Work up of allergic skin diseases
Allergies are common causes of itchy skin and ears in dogs and cats. Uncontrolled itching can result in recurring skin and ear infections. The most common allergies affecting dogs and cats are atopic dermatitis (environmental allergy), food and insect/flea bite. Some dogs and cats can have multiple allergies. Through a detailed history taking and full physical exam, we can prioritise diagnostic tests to diagnose the underlying allergy your pet has and provide detailed treatment options.
Atopic dermatitis (environmental allergy)

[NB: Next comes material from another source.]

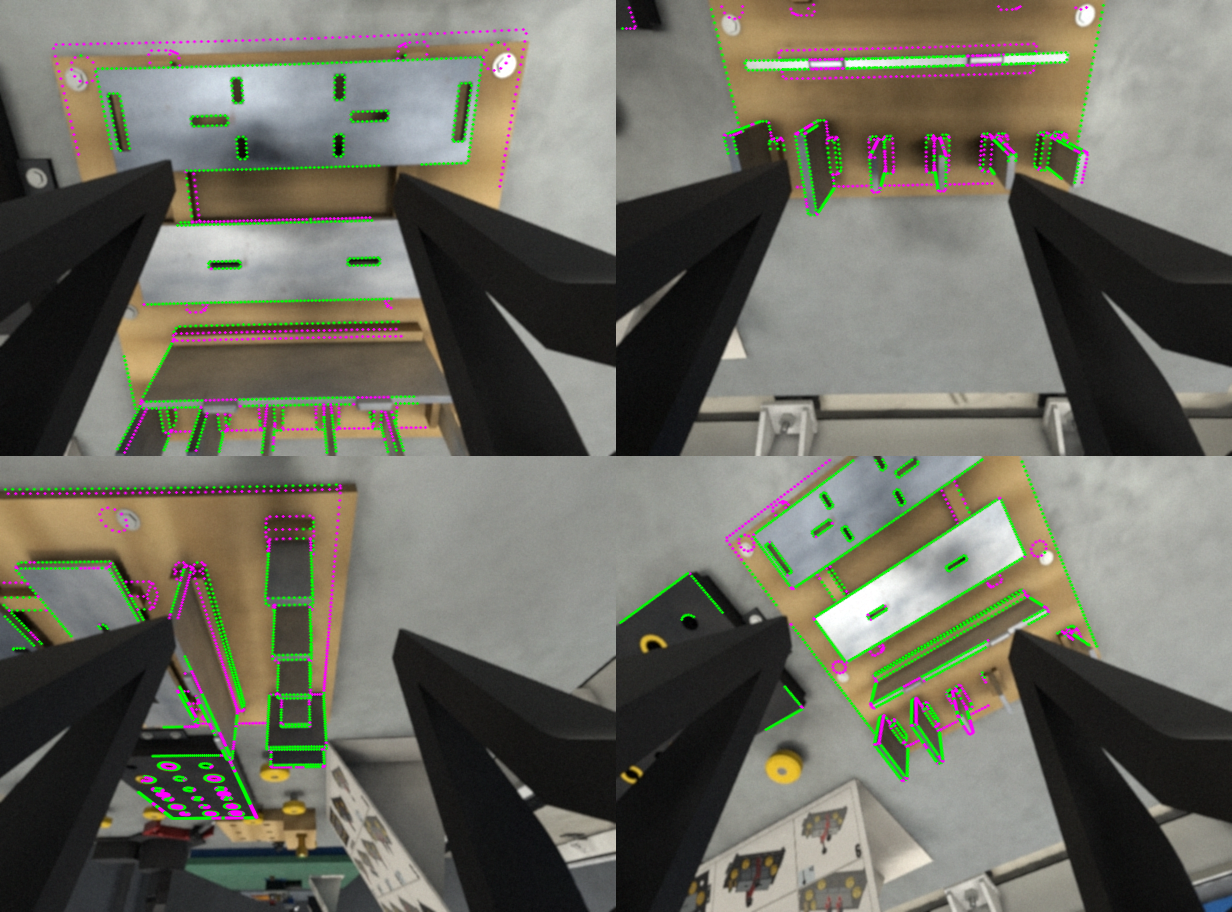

Pets with atopic dermatitis most commonly have itchy feet, muzzle and ears. Some pets may also itch around their stomach and sides of their chest. If your pet has atopic dermatitis, we offer intradermal (skin) and blood testing against an extensive panel of grasses, weeds, trees, moulds, insects, house dust mites and storage mites to identify the offending airborne allergens. This would allow us to formulate an allergy vaccine to desensitise your pet against these allergens. The allergy vaccine is the only treatment that reverses the pathogenesis of atopic dermatitis. By starting atopic pets on allergy vaccine early, we can better control their itching for years to come.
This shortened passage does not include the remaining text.